Sir Albert Costain (5 July 1910 – 5 March 1987) was a Conservative Party politician in the United Kingdom. He was member of parliament for Folkestone and Hythe from 1959 to 1983, preceding future Conservative leader Michael Howard.

==Early career==
Costain was educated at King James's School, Knaresborough and the College of Estate Management. He became production director on the formation of Richard Costain Ltd in 1933 and was later chairman of the company.
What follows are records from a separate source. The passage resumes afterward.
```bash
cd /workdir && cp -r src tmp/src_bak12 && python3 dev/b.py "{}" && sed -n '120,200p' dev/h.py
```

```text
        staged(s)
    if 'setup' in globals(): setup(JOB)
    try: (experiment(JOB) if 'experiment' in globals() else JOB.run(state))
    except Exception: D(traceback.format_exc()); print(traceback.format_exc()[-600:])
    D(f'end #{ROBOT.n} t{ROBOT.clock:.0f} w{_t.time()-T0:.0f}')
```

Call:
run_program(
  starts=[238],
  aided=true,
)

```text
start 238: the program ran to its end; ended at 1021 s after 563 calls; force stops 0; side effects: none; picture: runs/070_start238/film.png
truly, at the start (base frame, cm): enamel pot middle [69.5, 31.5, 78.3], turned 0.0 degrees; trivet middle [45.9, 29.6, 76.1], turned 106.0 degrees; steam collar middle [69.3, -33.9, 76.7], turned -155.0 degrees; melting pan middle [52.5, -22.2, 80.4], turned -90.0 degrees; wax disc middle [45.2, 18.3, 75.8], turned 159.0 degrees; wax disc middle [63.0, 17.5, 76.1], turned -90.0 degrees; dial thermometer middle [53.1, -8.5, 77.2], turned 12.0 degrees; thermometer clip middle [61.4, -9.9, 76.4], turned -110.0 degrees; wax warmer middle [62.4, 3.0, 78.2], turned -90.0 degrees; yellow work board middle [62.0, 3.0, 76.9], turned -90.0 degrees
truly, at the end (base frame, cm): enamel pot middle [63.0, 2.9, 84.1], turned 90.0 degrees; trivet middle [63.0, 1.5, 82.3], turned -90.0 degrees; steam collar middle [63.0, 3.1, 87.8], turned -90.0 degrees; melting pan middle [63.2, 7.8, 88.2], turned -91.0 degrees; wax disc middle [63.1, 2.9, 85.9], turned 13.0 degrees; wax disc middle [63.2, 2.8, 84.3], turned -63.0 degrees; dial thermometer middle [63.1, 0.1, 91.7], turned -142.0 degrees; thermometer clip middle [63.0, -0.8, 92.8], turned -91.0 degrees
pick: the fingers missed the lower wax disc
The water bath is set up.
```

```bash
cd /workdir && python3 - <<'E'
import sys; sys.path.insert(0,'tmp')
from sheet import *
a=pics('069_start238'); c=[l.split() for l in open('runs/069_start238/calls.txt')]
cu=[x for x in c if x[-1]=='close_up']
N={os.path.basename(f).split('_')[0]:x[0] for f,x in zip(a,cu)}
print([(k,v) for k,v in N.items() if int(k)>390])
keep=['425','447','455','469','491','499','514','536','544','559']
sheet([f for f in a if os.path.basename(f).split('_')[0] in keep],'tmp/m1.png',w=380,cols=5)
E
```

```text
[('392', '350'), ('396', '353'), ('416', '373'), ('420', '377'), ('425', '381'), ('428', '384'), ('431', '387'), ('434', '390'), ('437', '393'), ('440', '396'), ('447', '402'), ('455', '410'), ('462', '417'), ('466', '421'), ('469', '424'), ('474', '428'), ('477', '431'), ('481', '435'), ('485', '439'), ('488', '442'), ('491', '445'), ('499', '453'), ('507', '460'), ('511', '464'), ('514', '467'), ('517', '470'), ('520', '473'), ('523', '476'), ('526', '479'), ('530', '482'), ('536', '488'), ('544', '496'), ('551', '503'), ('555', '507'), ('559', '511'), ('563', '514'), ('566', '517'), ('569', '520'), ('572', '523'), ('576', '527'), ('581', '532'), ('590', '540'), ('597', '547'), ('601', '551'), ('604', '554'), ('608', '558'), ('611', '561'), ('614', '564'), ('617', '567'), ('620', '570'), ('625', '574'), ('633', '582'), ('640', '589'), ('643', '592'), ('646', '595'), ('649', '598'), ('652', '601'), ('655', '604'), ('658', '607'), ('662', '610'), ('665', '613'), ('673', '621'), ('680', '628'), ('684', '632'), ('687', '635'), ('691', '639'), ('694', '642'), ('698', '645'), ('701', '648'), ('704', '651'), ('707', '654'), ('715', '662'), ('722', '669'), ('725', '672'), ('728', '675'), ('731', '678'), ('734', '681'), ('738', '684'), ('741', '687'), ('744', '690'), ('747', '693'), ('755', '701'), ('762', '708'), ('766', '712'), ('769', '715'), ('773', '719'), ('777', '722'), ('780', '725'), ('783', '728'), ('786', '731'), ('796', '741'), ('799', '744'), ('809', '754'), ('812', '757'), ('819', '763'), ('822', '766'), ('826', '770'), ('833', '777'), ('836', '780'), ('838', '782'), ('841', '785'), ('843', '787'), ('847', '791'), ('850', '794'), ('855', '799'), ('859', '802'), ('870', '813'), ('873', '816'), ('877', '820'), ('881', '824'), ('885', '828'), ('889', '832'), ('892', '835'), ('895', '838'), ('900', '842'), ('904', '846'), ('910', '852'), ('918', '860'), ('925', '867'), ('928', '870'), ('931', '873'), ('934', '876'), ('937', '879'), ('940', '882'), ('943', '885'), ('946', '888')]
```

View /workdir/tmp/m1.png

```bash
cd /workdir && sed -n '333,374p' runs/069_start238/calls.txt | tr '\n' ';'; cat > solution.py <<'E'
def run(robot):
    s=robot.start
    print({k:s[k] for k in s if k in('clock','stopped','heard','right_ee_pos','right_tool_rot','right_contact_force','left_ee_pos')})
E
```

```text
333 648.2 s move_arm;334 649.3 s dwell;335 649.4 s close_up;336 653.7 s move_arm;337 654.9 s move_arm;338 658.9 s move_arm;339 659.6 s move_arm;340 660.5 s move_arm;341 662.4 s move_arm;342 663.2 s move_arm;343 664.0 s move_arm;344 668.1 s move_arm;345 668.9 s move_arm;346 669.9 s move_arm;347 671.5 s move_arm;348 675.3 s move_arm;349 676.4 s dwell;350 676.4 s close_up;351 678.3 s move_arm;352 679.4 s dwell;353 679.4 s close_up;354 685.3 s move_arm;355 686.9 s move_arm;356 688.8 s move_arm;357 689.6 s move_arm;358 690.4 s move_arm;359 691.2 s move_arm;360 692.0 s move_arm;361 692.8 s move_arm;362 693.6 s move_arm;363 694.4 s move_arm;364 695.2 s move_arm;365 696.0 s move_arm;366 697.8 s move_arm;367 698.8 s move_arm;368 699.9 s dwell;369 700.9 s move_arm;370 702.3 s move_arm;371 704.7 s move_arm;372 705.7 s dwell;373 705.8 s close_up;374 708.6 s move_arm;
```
The Sir Albert Costain Memorial Awards are awarded to trainee staff for successful achievement.

==As MP==
During his parliamentary career he was parliamentary private secretary to the Minister of Public Building and Works from 1962 to 1964, to the Minister of Technology in 1970, to the Chancellor of the Duchy of Lancaster from 1970 to 1972, and to the Secretary of State for the Environment from 1972 to 1974.

Costain was also a member of the Speaker's panel of chairman in the House of Commons. He was knighted in the 1980 Birthday Honours.

Costain stepped down at the 1983 election, and died in 1987.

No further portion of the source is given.